In section B/1 of the Value Added Tax Code General Communiqué Series No. 26 that has been
promulgated in relation with the issue it has been stipulated that “on the invoices that would be issued
in relation with the delivery of the good and performance of the service, the discounts that are
separately shown on the invoices in accordance with the commercial tendencies shall not be included in
the VAT base. In other words, the discount shall not be included in the VAT base, provided that the
transaction requiring issuance of an invoice and the discount accordingly effected shall be explicitly
written on the invoice.”
Meanwhile, in section 1/be of the same Communiqué it has been stipulated that “the payments that are
not separately shown on invoices and similar documents but are effected at year-end, at the end of a
certain period or when a certain turnover is exceeded (such as sales premium, revenue premium, yearend discount, etc.) shall be subject to VAT, and the payments that have arisen as a result of an
additional work or effort, therefore has acquired the status of a service rendered to the head office and
the seller firm has become entitled to an additional payment in return for the service in question and
therefore should be subjected to taxation pursuant to article 1/1 of the Law”.

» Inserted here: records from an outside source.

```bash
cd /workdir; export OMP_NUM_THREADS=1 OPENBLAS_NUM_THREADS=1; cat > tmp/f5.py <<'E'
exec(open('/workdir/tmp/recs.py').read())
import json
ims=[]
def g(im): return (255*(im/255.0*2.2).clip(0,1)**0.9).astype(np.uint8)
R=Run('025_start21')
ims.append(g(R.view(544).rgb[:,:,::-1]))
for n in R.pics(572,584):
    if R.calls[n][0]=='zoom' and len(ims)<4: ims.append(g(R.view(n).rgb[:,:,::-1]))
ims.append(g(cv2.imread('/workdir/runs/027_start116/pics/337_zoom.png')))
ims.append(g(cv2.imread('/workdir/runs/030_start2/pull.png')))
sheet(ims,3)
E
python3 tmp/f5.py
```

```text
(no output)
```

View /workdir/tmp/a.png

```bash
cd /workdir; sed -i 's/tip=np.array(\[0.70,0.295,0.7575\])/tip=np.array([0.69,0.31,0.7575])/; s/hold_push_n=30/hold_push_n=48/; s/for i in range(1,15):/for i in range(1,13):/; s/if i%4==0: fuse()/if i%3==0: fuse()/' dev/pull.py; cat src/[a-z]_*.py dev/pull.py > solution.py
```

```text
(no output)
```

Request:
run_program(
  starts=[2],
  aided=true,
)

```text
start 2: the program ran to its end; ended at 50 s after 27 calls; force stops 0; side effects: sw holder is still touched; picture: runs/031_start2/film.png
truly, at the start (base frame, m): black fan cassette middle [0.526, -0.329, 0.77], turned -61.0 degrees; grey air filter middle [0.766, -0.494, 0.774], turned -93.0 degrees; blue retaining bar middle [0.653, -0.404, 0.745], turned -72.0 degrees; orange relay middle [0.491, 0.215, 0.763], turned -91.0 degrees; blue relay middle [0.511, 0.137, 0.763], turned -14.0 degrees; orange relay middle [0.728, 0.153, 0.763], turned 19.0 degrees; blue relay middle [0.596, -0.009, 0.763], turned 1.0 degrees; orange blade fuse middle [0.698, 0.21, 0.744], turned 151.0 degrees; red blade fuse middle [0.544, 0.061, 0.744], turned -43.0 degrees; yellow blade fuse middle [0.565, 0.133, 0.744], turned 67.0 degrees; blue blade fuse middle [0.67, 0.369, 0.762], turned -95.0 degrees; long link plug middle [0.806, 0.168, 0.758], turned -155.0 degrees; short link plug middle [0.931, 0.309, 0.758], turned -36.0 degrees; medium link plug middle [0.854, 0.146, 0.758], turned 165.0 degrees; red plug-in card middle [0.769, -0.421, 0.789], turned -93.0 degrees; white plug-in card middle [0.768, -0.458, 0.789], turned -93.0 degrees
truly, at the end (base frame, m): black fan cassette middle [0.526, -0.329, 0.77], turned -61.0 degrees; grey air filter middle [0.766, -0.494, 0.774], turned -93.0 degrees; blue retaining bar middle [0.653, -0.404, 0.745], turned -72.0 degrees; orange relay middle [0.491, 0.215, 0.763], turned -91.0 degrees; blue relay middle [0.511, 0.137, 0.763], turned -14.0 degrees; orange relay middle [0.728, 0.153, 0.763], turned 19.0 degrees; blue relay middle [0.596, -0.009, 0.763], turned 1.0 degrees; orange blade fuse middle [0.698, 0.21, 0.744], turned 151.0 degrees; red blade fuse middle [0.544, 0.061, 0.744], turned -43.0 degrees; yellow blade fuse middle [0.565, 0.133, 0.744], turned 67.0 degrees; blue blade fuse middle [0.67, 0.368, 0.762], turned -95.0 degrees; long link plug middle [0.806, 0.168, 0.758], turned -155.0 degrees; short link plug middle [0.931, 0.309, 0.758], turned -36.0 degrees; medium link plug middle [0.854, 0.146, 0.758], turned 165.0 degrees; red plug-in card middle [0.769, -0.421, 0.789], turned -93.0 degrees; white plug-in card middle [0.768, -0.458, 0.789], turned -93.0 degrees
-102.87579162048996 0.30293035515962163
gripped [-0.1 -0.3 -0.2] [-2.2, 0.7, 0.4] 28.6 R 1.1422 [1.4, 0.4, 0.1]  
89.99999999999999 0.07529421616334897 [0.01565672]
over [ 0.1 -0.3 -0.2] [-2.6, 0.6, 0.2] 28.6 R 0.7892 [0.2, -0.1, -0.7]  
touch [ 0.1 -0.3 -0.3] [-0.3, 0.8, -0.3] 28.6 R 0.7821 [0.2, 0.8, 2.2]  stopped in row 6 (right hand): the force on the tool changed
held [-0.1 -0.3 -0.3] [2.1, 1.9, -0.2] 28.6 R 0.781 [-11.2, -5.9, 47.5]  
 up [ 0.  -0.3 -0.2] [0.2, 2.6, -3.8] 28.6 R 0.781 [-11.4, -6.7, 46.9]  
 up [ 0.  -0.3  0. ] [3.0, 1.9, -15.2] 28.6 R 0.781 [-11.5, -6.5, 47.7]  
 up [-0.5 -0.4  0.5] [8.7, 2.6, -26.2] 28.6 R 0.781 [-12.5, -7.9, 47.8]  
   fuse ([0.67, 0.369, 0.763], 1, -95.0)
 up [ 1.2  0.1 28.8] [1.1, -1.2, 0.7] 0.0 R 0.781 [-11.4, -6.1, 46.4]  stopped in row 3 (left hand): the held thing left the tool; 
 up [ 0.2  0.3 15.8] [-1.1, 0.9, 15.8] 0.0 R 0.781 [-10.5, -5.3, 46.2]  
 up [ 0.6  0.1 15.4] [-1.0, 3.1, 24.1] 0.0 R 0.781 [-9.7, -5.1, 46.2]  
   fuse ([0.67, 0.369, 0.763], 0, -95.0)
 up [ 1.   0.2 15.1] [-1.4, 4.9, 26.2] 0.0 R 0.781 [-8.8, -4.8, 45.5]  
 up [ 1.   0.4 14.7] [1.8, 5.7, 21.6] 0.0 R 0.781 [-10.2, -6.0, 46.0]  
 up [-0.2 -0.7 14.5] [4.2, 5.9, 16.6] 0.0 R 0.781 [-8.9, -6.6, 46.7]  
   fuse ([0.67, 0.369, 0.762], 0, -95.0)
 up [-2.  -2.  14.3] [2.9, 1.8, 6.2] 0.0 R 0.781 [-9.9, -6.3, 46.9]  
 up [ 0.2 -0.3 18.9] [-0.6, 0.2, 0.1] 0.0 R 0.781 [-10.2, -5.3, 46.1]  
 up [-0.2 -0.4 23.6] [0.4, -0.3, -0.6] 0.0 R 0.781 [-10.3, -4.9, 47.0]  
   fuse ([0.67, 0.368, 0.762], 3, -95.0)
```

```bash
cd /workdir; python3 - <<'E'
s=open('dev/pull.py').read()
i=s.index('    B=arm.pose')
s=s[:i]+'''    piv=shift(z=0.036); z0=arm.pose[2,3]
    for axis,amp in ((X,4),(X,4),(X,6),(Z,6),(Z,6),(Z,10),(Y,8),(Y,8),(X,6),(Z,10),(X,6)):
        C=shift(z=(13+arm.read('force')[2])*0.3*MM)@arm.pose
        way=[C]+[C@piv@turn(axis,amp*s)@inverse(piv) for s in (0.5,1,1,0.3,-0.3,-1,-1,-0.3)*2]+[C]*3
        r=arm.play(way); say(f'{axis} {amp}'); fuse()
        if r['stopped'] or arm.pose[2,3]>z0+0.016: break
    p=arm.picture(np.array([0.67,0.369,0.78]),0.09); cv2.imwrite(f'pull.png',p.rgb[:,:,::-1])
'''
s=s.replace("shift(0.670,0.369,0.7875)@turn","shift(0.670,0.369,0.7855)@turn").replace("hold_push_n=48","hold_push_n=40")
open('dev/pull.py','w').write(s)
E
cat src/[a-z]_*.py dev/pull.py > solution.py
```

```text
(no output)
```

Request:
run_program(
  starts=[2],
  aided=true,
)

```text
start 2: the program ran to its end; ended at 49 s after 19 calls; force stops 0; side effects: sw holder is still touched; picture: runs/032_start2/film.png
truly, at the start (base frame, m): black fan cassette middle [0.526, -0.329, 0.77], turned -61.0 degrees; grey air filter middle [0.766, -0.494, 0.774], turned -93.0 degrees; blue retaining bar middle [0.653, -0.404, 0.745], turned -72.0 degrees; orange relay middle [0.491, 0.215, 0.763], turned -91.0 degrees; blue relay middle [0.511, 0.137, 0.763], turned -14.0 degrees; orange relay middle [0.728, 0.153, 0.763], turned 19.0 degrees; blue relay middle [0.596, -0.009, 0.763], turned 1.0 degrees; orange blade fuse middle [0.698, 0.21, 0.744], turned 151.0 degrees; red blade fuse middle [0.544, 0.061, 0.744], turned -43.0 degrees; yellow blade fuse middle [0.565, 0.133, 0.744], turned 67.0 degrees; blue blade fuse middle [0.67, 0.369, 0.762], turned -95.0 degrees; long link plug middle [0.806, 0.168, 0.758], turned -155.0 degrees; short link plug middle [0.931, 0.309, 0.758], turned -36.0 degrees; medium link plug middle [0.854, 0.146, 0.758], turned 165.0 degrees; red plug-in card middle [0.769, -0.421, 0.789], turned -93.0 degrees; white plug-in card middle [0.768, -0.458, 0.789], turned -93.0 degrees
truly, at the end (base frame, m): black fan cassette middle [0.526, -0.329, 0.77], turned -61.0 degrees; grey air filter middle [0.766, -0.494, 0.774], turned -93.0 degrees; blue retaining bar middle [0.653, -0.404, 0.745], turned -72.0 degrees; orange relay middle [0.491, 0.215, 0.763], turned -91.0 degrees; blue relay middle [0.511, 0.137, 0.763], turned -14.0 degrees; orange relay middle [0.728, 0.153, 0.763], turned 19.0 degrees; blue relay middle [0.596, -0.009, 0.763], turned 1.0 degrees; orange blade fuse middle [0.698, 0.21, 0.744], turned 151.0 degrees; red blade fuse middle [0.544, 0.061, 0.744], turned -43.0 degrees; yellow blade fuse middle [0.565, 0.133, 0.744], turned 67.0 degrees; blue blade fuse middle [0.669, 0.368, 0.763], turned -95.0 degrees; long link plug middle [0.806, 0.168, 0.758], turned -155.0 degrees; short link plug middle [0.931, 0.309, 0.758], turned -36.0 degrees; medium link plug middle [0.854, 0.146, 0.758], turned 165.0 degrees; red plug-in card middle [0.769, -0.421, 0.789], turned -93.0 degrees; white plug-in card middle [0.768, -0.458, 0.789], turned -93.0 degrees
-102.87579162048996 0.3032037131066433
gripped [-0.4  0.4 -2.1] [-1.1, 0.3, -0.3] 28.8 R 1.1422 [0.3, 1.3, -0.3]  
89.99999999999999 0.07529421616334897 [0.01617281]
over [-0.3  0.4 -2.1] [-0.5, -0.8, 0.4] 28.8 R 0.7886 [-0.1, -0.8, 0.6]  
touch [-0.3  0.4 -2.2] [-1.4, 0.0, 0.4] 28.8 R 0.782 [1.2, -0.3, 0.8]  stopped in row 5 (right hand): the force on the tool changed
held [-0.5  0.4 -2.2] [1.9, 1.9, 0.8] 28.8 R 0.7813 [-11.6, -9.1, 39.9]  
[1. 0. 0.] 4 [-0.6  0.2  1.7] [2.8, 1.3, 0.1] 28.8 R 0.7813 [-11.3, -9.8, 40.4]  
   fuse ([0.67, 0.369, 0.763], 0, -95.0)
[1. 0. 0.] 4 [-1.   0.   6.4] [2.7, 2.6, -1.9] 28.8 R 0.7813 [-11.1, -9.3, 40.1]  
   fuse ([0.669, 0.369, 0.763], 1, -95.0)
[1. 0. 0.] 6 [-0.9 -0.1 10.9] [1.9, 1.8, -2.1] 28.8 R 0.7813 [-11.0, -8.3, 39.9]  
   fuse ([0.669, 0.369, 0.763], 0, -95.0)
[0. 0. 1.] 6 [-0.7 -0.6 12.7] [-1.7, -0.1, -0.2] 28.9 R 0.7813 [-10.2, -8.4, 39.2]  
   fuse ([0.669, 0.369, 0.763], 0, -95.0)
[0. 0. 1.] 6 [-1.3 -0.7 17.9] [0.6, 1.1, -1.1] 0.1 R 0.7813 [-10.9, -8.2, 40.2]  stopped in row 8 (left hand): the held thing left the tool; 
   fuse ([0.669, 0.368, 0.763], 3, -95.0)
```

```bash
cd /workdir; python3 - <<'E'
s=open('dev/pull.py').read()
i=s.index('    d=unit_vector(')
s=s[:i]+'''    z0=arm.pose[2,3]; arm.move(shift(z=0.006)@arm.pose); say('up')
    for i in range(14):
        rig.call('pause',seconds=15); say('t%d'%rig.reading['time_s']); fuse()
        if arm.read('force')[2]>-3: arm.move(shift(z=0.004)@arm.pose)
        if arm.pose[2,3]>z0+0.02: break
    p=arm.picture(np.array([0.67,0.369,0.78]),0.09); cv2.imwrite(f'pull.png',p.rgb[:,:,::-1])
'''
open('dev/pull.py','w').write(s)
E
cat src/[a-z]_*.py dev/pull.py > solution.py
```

Within the scope of the elucidations above, the discounts that have not been shown on the invoices and
have constituted the payment for a certain effort, the amounts in question should be subjected to VAT
and invoiced. The rate of the invoice to be calculated over the invoice should be 18%, since the
discounts in question are evaluated within the scope of “service”.
When article 25 of the Value Added Tax Code and the provisions of the VAT General Communiqué
Series No. 26 are taken into consideration, the reflection of the discounts that are granted to the
Institution by pharmacies to the producer/importer firms cannot be evaluated as discounts granted by
the producer/importer firms because, the deductions in question are clearly not the results of the
additional effort of pharmacies or pharmacy warehouses or the fact that they have exceeded the predetermined turnovers. Therefore, these are adjustments that have been retroactively effected on
warehouse sales prices with a requirement of sale of the commodities, which have been purchased by
warehouses, to final consumers over reduced prices, rather than a deserved discount. In other words,
the deductions that have been undertaken by producer/importer firms should be evaluated as price
difference, rather than discount, since they do not involve service elements and arise from legal
obligation.
Meanwhile, in article 25 of the Value Added Tax Code where adjustments have been introduced on
price differences it has been stated that in cases which the merchandise is returned, the transaction does
not take place, the transaction is not carried through or the tax base is changed for any other reason
whatsoever, the taxpayer who has effected the taxable transaction shall amend the corresponding tax;
and the taxpayer who is the addressee of the transactions shall correct the tax in the period it has
generated and in the manner compliant with the nature of the change. The rate that should be taken into
account in the correction shall be the rate that is applicable in the period the delivery is made.
Within the scope of the elucidations above, the discounts made by pharmacies in accordance with the
provisions of the protocol dated 1.12.2004 that have been reflected to producer/importer firms by
pharmacy warehouses should be evaluated as price difference and in the price difference invoices to be
issued, the VAT rate applying on the commodities that have been sold shall be taken into account.